Bruno progresses from annoying to creepy when he suggests that the two can commit the perfect murders: Bruno would be willing to kill Guy’s wife to speed up Guy’s marriage plans if in return Guy would kill Bruno’s father. With neither man having a motive or knowledge of the victim, Bruno reasons that they would both get away with murder. Guy dismisses Bruno’s plan as rubbish talk, but Bruno goes ahead and actually kills Miriam by strangling her at an amusement park. Guy is horrified, and has no intention of killing Bruno’s father, but Bruno insists that Guy hold up his part of the supposed deal, and starts to stalk Guy and Anne, turning their lives into a nightmare.

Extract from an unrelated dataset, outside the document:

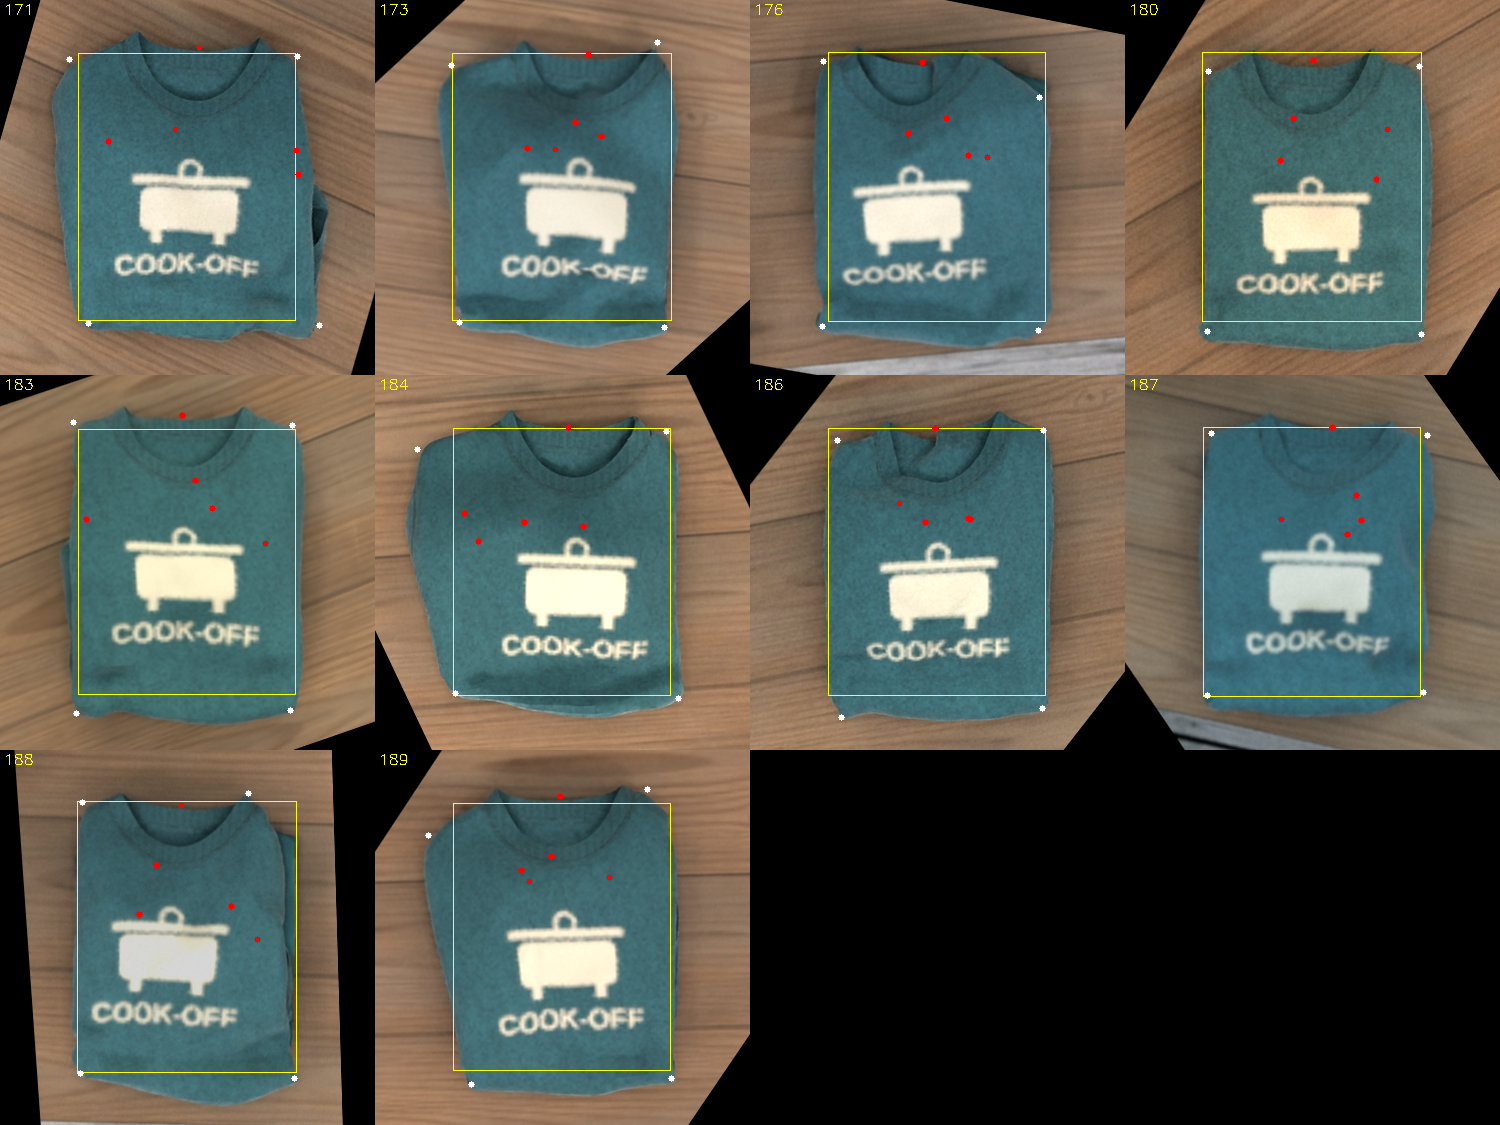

Strangers On A Train enjoys an excellent first half. The pivotal encounter on the train opens the movie and is gratifyingly uncomfortable. Hitchcock increases the level of peril facing Guy in small but steady increments, as the train interaction is followed by an ugly confrontation with Miriam, pregnant with the child of another man and changing her mind about the divorce for pure financial gain. Bruno unleashing his murderous madness on Miriam is handled with sharp accuracy, the monster within finally revealing his worst tendencies.
The second half levels off in terms of the suspense, with Bruno publicly and loudly intruding into Guy’s life and therefore compromising the entire premise of the two being strangers. The side-bar of two police officers visibly tailing Guy’s every move to try and solve Miriam’s murder never gains traction and does not meaningfully contribute to the plot.
But the ending is where Strangers On A Train simply runs out of ideas, Bruno unconvincingly taking forever to execute his unimaginative revenge on the non-compliant Guy, while Guy participates in an interminable tennis match. The climax on an out-of-control fairground carousel ride descends into a frantic punch-up and a rushed denouement.
Robert Walker delivers the best performance, his Bruno a study of a man far into abnormal territory, and equally far from recognizing it. His distinguished appearance and initially smooth social manners mean that he can easily conceal his condition, making him even more formidable. Walker allows Bruno’s menace to shine through scheming eyes, a tight smile, and mannerisms that land just on the wrong side of excessively friendly. The troubled Walker died at age 32, just two months after Strangers On a Train was released.
Farley Granger is adequate as Guy, although he does not bring much that is special to the role. There are no opportunities in the script (co-written by Raymond Chandler) for Guy to demonstrate how he won the affections of Anne, or to delve into the character of a top-level tennis athlete.
If Rope (1948) was a study of arrogance attempting to perform the perfect murder, Strangers On A Train finds a mentally troubled mind equally trying to connive towards a brilliant crime. Rope is the intellect thinking itself into false invincibility; Strangers On A Train is the intellect twisted by derangement into depraved instability. Both are examples of Hitchcock’s devious ability to create worryingly unavoidable encounters with men who are seemingly normal yet full of ill intent.